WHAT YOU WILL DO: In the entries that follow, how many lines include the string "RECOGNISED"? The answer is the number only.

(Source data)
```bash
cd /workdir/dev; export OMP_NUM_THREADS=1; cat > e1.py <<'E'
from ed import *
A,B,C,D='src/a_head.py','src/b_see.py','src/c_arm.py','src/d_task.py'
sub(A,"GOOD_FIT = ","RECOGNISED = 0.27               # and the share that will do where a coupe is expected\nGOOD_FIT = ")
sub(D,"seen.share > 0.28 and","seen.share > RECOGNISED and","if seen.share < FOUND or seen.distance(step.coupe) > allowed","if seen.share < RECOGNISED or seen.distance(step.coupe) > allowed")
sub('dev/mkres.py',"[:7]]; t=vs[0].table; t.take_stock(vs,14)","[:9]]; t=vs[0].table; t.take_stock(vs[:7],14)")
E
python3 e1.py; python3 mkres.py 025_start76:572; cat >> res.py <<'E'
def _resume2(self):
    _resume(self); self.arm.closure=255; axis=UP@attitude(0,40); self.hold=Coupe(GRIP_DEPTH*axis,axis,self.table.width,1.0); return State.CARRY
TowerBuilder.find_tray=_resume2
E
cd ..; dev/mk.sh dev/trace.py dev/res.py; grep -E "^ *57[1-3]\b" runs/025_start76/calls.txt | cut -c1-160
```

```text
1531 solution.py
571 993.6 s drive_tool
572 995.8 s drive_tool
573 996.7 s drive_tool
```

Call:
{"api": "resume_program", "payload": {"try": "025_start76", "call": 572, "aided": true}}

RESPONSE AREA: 2